En octobre 2014, l’enquête est élargie à des faits de crimes de guerre (atteintes à la vie et à l’intégrité physique, attaque délibérée contre la population civile qui ne prend pas part directement aux hostilités, participation à une entente en vue de commettre ces crimes). En 2016, les victimes étrangères ou leurs proches se constituent parties civiles.

« Il y avait une volonté de nous cibler »

« Nous n’étions pas au mauvais endroit au mauvais moment, il y avait une volonté de nous cibler » en tant que « témoins des violences militaires du régime » et dissuader d’autres journalistes de venir, a fait valoir Édith Bouvier en janvier 2013, selon son audition citée dans les observations de ses avocats dont l’AFP a eu connaissance.

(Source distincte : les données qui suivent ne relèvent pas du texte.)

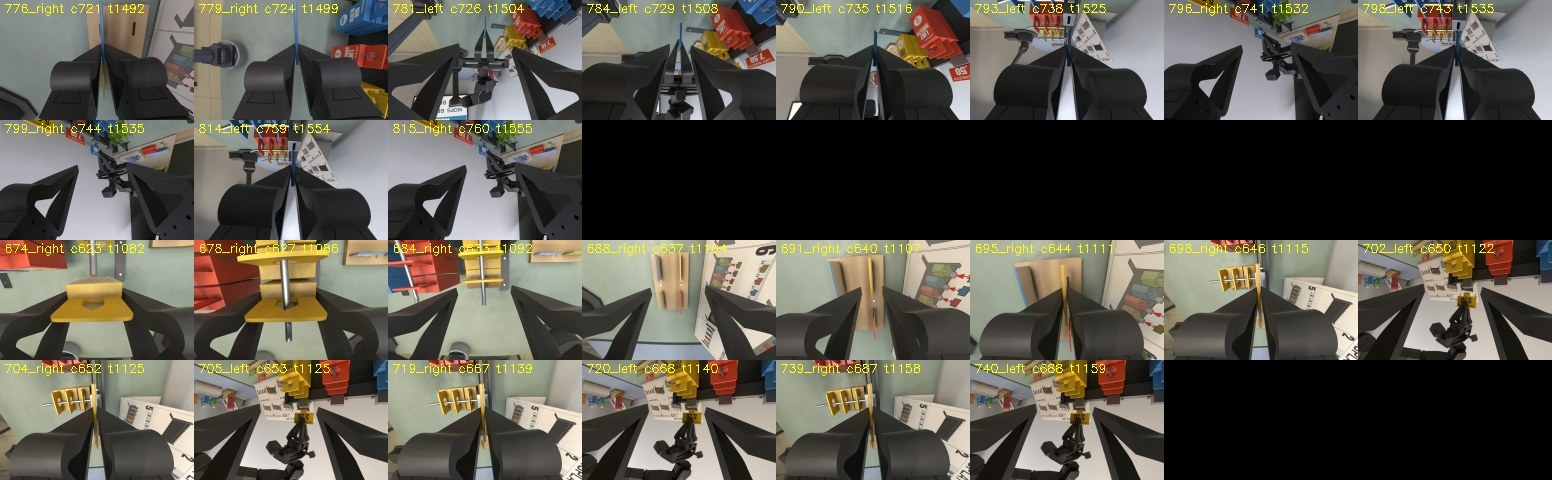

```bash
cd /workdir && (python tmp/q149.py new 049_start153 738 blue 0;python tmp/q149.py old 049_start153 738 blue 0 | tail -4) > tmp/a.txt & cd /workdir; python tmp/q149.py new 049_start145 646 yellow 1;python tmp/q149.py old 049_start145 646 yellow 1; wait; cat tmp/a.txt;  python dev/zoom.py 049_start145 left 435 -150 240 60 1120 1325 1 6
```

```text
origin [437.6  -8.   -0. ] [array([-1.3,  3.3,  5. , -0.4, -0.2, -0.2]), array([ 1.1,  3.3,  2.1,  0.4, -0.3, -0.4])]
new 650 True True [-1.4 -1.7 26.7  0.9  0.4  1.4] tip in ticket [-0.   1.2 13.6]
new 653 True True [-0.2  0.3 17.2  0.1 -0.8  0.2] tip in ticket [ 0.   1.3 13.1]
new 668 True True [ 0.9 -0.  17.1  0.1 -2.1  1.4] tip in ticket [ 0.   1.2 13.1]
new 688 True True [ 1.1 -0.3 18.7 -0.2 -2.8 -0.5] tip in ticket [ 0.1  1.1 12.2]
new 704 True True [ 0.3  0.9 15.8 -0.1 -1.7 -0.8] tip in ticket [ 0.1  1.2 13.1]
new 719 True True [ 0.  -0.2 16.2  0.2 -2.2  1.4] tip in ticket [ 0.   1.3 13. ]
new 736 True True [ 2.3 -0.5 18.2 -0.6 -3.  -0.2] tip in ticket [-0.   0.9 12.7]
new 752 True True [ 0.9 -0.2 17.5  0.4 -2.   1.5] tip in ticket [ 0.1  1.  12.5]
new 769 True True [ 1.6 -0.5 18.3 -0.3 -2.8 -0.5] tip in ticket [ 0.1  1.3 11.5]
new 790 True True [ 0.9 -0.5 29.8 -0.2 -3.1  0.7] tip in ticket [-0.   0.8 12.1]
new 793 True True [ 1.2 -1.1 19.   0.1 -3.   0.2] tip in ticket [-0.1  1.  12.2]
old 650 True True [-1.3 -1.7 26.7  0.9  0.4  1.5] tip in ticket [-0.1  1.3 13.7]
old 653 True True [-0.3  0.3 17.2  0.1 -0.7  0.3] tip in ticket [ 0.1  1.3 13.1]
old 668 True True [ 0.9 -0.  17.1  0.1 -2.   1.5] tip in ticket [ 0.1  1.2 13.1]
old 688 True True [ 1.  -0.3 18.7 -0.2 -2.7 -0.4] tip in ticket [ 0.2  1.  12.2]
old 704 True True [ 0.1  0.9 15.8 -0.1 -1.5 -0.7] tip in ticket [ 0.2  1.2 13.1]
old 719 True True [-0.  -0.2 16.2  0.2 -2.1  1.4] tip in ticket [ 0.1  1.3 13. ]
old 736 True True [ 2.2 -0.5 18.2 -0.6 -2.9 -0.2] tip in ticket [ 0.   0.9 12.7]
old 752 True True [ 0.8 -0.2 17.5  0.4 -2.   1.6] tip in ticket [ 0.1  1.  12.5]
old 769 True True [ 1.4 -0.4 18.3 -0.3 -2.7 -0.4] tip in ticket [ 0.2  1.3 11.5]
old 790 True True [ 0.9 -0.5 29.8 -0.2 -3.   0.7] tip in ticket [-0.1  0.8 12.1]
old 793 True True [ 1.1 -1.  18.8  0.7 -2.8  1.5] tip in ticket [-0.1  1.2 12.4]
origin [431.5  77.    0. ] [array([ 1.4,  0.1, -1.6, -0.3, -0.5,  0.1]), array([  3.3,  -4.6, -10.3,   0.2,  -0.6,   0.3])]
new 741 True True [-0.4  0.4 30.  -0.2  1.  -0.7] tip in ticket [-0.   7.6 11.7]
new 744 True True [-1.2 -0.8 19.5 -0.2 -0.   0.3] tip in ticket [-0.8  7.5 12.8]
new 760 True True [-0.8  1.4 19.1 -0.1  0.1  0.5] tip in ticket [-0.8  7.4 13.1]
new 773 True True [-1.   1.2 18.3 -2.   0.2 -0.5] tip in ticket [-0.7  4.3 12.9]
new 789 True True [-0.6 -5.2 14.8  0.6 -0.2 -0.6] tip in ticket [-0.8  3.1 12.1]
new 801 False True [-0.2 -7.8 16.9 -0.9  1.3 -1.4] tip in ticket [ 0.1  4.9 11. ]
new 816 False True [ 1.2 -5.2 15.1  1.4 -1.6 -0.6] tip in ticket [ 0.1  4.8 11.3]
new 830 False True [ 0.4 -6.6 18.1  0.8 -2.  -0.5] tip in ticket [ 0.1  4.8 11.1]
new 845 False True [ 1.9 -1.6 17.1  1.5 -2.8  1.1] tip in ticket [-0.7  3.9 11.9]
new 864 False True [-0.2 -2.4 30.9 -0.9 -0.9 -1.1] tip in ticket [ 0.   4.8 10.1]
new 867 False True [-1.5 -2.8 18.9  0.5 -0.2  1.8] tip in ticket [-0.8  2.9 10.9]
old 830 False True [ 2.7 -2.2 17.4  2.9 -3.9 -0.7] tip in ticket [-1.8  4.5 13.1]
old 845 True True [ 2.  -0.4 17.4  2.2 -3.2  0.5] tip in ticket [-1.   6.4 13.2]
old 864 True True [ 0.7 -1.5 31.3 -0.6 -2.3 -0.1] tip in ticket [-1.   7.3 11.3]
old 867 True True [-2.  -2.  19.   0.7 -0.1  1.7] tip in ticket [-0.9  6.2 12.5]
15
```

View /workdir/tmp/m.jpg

D’après ces mêmes observations, en mars 2016, un ancien officier des forces gouvernementales syriennes déclarait aussi, sous couvert d’anonymat: « Il faut savoir que l’objectif principal du régime était de frapper les journalistes car c’était eux qui témoignaient de la réalité de la situation ».

Même constat pour les enquêteurs de l’Office central pour la répression des violences aux personnes. Dans un rapport de juin 2019 dont l’AFP a eu connaissance, il écrit que le bâtiment où se trouvaient les journalistes était « la cible du régime de Bachar al-Assad ».